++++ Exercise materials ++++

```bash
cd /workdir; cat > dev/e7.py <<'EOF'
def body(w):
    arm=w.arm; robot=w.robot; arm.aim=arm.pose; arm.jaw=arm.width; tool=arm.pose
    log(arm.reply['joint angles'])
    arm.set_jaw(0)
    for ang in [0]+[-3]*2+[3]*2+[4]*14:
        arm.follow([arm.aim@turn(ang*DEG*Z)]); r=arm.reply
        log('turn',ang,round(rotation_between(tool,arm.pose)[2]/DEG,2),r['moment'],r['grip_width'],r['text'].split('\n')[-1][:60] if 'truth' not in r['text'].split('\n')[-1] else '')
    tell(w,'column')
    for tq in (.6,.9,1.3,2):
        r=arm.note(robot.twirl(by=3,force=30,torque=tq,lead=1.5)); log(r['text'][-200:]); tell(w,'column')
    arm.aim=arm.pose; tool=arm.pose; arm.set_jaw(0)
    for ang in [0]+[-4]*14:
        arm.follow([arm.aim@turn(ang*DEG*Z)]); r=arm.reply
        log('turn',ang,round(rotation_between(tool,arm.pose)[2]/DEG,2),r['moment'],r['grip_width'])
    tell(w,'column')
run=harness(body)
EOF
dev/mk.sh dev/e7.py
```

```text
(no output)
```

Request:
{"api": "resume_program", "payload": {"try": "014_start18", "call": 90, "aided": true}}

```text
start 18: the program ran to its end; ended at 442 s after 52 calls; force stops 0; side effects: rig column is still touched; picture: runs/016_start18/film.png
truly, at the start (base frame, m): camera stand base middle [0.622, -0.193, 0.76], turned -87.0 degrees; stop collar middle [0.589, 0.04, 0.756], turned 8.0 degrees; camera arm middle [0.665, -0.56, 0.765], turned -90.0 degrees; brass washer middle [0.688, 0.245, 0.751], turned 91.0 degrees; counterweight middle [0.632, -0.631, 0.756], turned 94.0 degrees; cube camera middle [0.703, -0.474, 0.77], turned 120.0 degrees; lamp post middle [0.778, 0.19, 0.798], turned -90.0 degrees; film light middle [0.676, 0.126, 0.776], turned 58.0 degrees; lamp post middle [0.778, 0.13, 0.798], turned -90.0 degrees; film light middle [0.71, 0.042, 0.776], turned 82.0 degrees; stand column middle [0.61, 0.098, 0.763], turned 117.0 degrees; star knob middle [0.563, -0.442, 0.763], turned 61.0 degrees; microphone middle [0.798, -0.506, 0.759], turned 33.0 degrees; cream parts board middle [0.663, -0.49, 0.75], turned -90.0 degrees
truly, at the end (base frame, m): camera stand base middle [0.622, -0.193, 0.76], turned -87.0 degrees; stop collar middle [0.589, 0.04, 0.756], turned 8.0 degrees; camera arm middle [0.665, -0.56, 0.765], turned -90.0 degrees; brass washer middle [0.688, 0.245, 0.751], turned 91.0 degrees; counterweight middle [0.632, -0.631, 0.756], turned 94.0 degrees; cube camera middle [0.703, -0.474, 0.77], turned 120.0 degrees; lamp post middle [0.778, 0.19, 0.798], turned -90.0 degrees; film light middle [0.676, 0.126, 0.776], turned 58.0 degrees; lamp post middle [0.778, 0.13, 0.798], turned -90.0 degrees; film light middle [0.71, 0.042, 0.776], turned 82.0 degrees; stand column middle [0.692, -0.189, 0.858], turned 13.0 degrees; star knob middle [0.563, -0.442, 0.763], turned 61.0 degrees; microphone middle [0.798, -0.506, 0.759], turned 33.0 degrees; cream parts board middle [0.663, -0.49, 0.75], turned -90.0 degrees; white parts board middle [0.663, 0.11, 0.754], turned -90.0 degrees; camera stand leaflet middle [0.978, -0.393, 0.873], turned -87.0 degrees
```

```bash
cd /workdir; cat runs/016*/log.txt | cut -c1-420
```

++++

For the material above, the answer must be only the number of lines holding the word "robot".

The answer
2